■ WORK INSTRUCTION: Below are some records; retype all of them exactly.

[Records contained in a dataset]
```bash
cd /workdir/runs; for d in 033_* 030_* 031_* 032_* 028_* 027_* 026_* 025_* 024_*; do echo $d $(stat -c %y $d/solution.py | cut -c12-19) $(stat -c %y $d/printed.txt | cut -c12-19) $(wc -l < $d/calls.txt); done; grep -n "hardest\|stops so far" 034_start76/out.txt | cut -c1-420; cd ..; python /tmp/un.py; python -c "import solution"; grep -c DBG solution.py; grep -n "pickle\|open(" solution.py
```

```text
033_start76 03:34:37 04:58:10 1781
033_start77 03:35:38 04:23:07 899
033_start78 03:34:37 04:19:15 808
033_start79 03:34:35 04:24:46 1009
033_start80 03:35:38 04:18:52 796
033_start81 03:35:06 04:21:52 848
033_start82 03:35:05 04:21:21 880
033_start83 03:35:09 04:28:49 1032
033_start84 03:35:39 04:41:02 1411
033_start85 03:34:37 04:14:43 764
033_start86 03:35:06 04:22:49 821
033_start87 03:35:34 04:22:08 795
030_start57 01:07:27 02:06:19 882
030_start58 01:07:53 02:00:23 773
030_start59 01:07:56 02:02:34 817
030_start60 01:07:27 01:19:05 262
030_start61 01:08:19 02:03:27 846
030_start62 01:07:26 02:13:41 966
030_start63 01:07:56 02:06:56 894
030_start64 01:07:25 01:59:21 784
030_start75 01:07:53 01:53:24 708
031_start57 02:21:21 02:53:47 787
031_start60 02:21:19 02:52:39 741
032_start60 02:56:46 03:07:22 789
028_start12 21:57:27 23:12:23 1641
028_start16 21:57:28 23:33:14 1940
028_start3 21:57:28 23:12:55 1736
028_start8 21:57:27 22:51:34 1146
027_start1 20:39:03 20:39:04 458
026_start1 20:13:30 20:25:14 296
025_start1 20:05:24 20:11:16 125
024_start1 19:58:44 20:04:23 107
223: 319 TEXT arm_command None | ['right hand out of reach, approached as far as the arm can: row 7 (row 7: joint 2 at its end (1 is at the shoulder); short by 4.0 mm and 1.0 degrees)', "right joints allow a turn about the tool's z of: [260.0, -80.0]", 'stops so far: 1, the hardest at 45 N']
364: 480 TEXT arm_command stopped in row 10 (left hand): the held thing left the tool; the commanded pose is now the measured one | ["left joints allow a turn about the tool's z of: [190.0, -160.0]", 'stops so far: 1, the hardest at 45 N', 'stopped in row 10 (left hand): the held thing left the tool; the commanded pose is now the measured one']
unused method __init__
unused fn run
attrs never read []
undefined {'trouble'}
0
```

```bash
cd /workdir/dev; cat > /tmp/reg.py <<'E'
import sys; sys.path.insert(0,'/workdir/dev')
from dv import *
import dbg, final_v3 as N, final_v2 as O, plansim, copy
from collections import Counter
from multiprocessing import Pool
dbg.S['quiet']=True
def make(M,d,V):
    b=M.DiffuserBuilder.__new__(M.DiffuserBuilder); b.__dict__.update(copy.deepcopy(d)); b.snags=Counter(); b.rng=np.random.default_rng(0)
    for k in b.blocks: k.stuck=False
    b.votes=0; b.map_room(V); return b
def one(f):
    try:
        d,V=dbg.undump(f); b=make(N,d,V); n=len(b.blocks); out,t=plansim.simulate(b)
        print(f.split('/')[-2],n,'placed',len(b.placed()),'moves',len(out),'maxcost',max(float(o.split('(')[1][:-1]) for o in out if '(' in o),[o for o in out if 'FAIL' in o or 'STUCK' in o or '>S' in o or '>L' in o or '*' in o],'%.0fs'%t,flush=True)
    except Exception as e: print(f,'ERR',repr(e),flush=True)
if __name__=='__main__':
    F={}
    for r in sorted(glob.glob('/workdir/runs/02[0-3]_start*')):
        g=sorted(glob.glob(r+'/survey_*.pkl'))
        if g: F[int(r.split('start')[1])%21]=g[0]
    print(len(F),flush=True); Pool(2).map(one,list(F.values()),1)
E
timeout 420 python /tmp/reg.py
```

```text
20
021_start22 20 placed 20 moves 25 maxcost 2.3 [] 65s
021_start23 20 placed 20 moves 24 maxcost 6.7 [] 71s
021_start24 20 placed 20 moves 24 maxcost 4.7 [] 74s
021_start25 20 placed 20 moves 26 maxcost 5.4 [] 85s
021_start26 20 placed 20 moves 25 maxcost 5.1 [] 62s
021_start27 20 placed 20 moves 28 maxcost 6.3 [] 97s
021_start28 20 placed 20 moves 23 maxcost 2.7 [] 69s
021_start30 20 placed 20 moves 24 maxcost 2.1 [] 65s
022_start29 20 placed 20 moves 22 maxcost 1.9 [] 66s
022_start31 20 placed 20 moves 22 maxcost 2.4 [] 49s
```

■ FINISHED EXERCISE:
```bash
cd /workdir/runs; for d in 033_* 030_* 031_* 032_* 028_* 027_* 026_* 025_* 024_*; do echo $d $(stat -c %y $d/solution.py | cut -c12-19) $(stat -c %y $d/printed.txt | cut -c12-19) $(wc -l < $d/calls.txt); done; grep -n "hardest\|stops so far" 034_start76/out.txt | cut -c1-420; cd ..; python /tmp/un.py; python -c "import solution"; grep -c DBG solution.py; grep -n "pickle\|open(" solution.py
```

```text
033_start76 03:34:37 04:58:10 1781
033_start77 03:35:38 04:23:07 899
033_start78 03:34:37 04:19:15 808
033_start79 03:34:35 04:24:46 1009
033_start80 03:35:38 04:18:52 796
033_start81 03:35:06 04:21:52 848
033_start82 03:35:05 04:21:21 880
033_start83 03:35:09 04:28:49 1032
033_start84 03:35:39 04:41:02 1411
033_start85 03:34:37 04:14:43 764
033_start86 03:35:06 04:22:49 821
033_start87 03:35:34 04:22:08 795
030_start57 01:07:27 02:06:19 882
030_start58 01:07:53 02:00:23 773
030_start59 01:07:56 02:02:34 817
030_start60 01:07:27 01:19:05 262
030_start61 01:08:19 02:03:27 846
030_start62 01:07:26 02:13:41 966
030_start63 01:07:56 02:06:56 894
030_start64 01:07:25 01:59:21 784
030_start75 01:07:53 01:53:24 708
031_start57 02:21:21 02:53:47 787
031_start60 02:21:19 02:52:39 741
032_start60 02:56:46 03:07:22 789
028_start12 21:57:27 23:12:23 1641
028_start16 21:57:28 23:33:14 1940
028_start3 21:57:28 23:12:55 1736
028_start8 21:57:27 22:51:34 1146
027_start1 20:39:03 20:39:04 458
026_start1 20:13:30 20:25:14 296
025_start1 20:05:24 20:11:16 125
024_start1 19:58:44 20:04:23 107
223: 319 TEXT arm_command None | ['right hand out of reach, approached as far as the arm can: row 7 (row 7: joint 2 at its end (1 is at the shoulder); short by 4.0 mm and 1.0 degrees)', "right joints allow a turn about the tool's z of: [260.0, -80.0]", 'stops so far: 1, the hardest at 45 N']
364: 480 TEXT arm_command stopped in row 10 (left hand): the held thing left the tool; the commanded pose is now the measured one | ["left joints allow a turn about the tool's z of: [190.0, -160.0]", 'stops so far: 1, the hardest at 45 N', 'stopped in row 10 (left hand): the held thing left the tool; the commanded pose is now the measured one']
unused method __init__
unused fn run
attrs never read []
undefined {'trouble'}
0
```

```bash
cd /workdir/dev; cat > /tmp/reg.py <<'E'
import sys; sys.path.insert(0,'/workdir/dev')
from dv import *
import dbg, final_v3 as N, final_v2 as O, plansim, copy
from collections import Counter
from multiprocessing import Pool
dbg.S['quiet']=True
def make(M,d,V):
    b=M.DiffuserBuilder.__new__(M.DiffuserBuilder); b.__dict__.update(copy.deepcopy(d)); b.snags=Counter(); b.rng=np.random.default_rng(0)
    for k in b.blocks: k.stuck=False
    b.votes=0; b.map_room(V); return b
def one(f):
    try:
        d,V=dbg.undump(f); b=make(N,d,V); n=len(b.blocks); out,t=plansim.simulate(b)
        print(f.split('/')[-2],n,'placed',len(b.placed()),'moves',len(out),'maxcost',max(float(o.split('(')[1][:-1]) for o in out if '(' in o),[o for o in out if 'FAIL' in o or 'STUCK' in o or '>S' in o or '>L' in o or '*' in o],'%.0fs'%t,flush=True)
    except Exception as e: print(f,'ERR',repr(e),flush=True)
if __name__=='__main__':
    F={}
    for r in sorted(glob.glob('/workdir/runs/02[0-3]_start*')):
        g=sorted(glob.glob(r+'/survey_*.pkl'))
        if g: F[int(r.split('start')[1])%21]=g[0]
    print(len(F),flush=True); Pool(2).map(one,list(F.values()),1)
E
timeout 420 python /tmp/reg.py
```

```text
20
021_start22 20 placed 20 moves 25 maxcost 2.3 [] 65s
021_start23 20 placed 20 moves 24 maxcost 6.7 [] 71s
021_start24 20 placed 20 moves 24 maxcost 4.7 [] 74s
021_start25 20 placed 20 moves 26 maxcost 5.4 [] 85s
021_start26 20 placed 20 moves 25 maxcost 5.1 [] 62s
021_start27 20 placed 20 moves 28 maxcost 6.3 [] 97s
021_start28 20 placed 20 moves 23 maxcost 2.7 [] 69s
021_start30 20 placed 20 moves 24 maxcost 2.1 [] 65s
022_start29 20 placed 20 moves 22 maxcost 1.9 [] 66s
022_start31 20 placed 20 moves 22 maxcost 2.4 [] 49s
```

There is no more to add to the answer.